As IPSS são estruturantes no país. Fazem o que Estado não faz porque não pode, não quer, ou não chega a tudo. Chama-se sociedade civil a funcionar. E o Estado subsidia, ajuda, (com)participa, apoia. Nada contra. A questão é quando as IPSS e outras instituições, fundações, associações, federações e quejandas se tornam verdadeiras "indústrias".

Podem, e devem, funcionar como empresas, do ponto de vista da gestão profissional.

Não podem, nem devem, funcionar como coutadas, quintas, propriedade dos seus dirigentes que, em muitos casos, se confundem com as instituições.

E, claro, quando se chega a esse ponto, os dirigentes tornam-se "patrões" da tal empresa, da tal indústria, e acabam a subverter a ideia de "sem fins lucrativos", que preside – devia pelo menos – à génese da coisa.

Segundo esta lógica, e apesar dos salários da solidariedade estarem tabelados, os dirigentes que se tornam patrões de instituições que se tornam industrias ou empresas, comportam-se como tal.

Geram o dinheiro dos donativos, dos apoios públicos e dos sócios como se fosse seu.

Como se a "empresa" que gerem tivesse sido criada para gerar lucro e não para acudir a necessidades das populações.

Custa ver.

Custa perceber como o que começa por ser um projecto meritório, arrancado a ferros e com alto valor solidário e social se torna numa imundície.

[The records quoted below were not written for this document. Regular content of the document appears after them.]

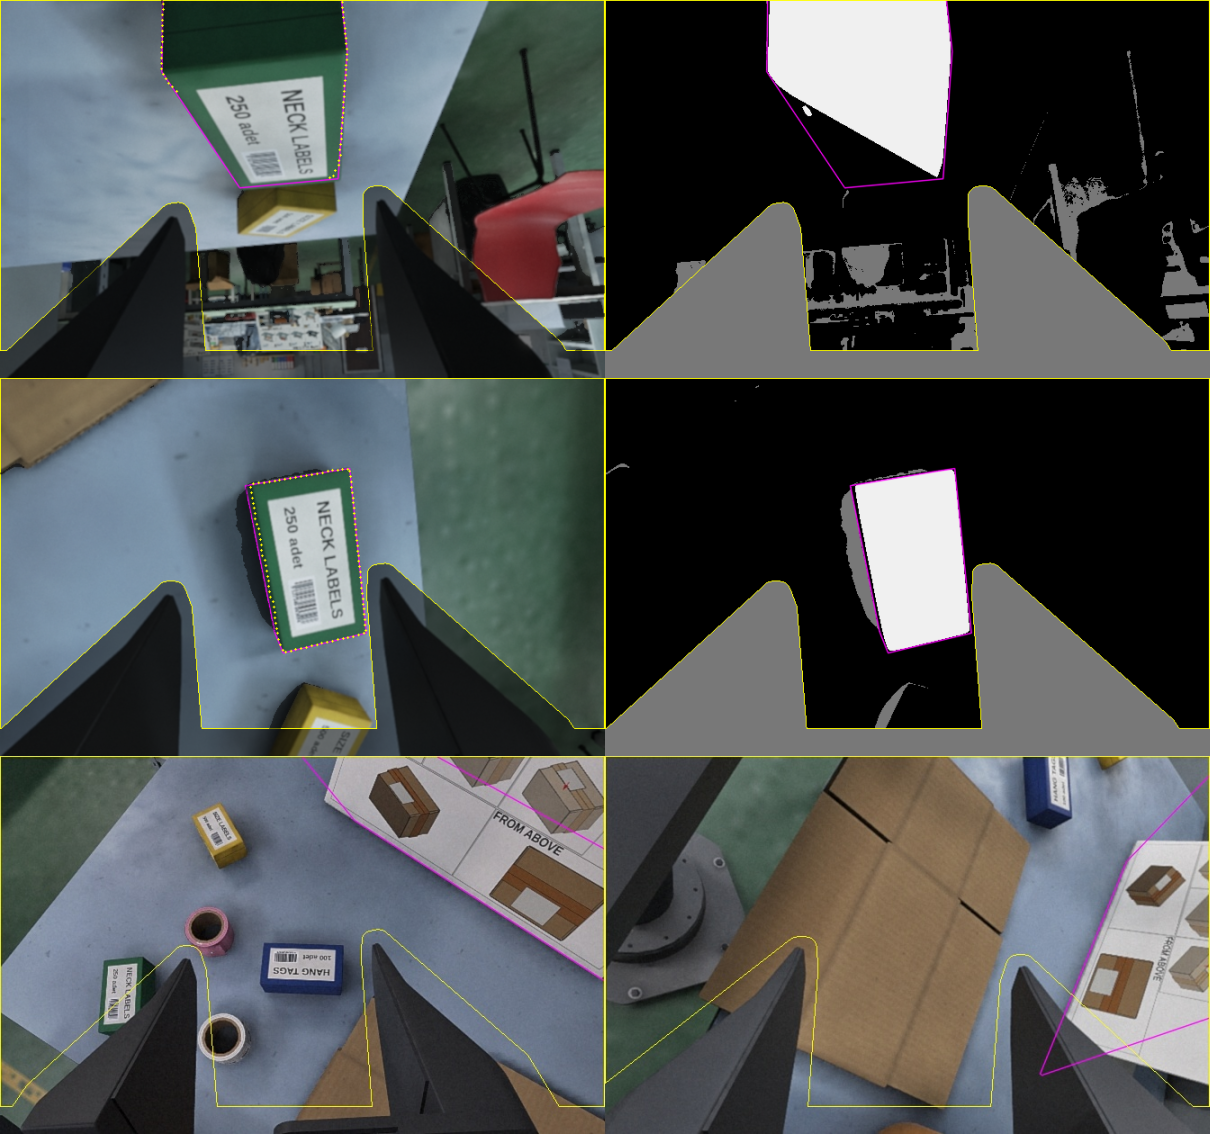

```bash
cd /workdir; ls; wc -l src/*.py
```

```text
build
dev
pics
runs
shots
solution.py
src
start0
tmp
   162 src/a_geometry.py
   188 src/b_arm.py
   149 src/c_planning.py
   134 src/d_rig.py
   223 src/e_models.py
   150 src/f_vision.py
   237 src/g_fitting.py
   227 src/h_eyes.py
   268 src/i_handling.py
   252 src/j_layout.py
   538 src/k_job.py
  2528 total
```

E, sim, vem a propósito das raríssimas, mas podia ser de outra coisa qualquer: uma federação desportiva (vi números assustadores de algumas por estes dias), os órgãos sociais de uma qualquer Ordem profissional e outros, tantos outros exemplos do que a sociedade civil cria e depois suga.

A solidariedade e o voluntariado dão muito dinheiro.

Sobretudo quando em nome da solidariedade e do voluntariado se fazem fortunas.

Sempre, claro, "sem fins lucrativos".